Levando em conta não só o salário obtido do trabalho, mas também a renda das aposentadorias, pensões, aluguéis, programas de transferência e outros rendimentos, a desigualdade atingiu, em 2018, o maior patamar da série histórica, iniciada em 2012, apontou o IBGE recentemente. O índice de Gini total ficou em 0,545 em 2018, o maior nesses seis anos. A desigualdade havia diminuído de 2012 a 2015, quando voltou a aumentar, junto com o recuo da economia.
Outro indicador que mostrou alguma melhora foi o do acesso racial. Pela primeira vez, os negros e pardos representaram mais da metade dos estudantes do ensino superior público, o que pode ser atribuído à universalização do curso fundamental, à redução do abandono escolar e a políticas afirmativas, como as cotas. Segundo o IBGE, 1,1 milhão de estudantes autodeclarados pretos e pardos cursavam instituições de ensino superior federais, estaduais e municipais em 2018, enquanto os brancos ocupavam 1,06 milhão de vagas, com 50,3% e 48,2% respectivamente.
Apesar do avanço na educação, outras estatísticas do IBGE mostram que a desigualdade racial ainda impera. Pessoas pretas ou pardas recebem piores salários do que os brancos, ocupam cargos mais baixos, são vítimas mais frequentes da violência e estão sub-representadas politicamente.
Cresce o consenso de que a desigualdade é um dos motivos para a economia não sair do lugar, apesar da queda dos juros e da aprovação da reforma da Previdência.

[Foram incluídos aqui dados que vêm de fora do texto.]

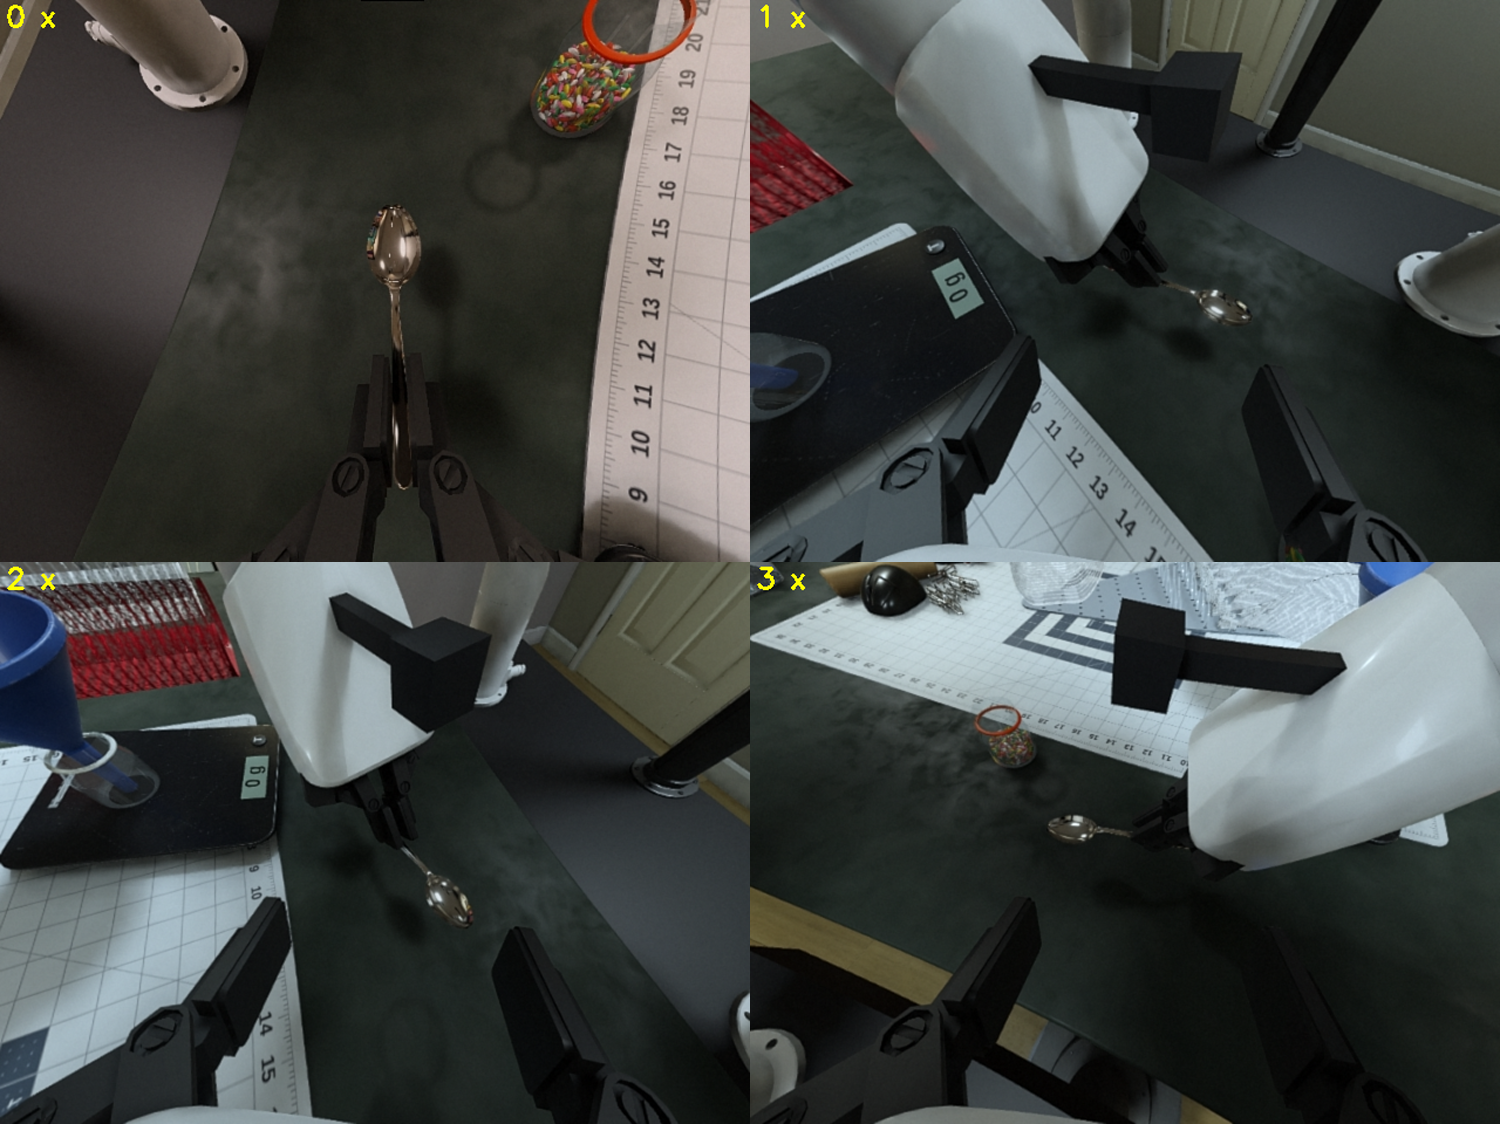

O ex-presidente do Banco Central (BC), Arminio Fraga, disse que, sem reduzir a desigualdade, é improvável que ocorra o destravamento do nível de atividade. O economista Maurício Molan (Valor, 21/11) mostrou o impacto da desigualdade na obstrução do efeito positivo da redução dos juros; e, no mesmo dia, os professores da FGV, Pedro Ferreira e Renato Fragelli, analisaram a relação entre tributação e equidade.
Fraga defendeu reformar as carreiras do funcionalismo e os impostos para promover maior igualdade, salientando que o Brasil é um dos países cujas regras tributárias mais transferem renda para os mais ricos. Entre as “aberrações tributárias” que sugeriu mudar estão os regimes especiais como o Simples e do Microempreendedor Individual (MEI), deduções no Imposto de Renda (IR) com gastos em educação e saúde, isenção dos dividendos e a tributação sobre heranças e doações.
Ferreira e Fragelli também apontam o caminho fiscal para reduzir a desigualdade, ressaltando que “a qualidade de vida dos desfavorecidos pode ser muito melhorada” mediante melhor foco dos gastos públicos. Mencionam, além da tributação sobre o lucro presumido, a baixa taxação da propriedade imobiliária, os salários elevados do funcionalismo e o ensino universitário gratuito para quem pode pagar.
Combater a desigualdade tornou-se não só imperativo moral, mas necessidade econômica. Ela divide a sociedade e cria ambiente para populistas autoritários, suas falsas soluções e seu desejo de eliminar a democracia.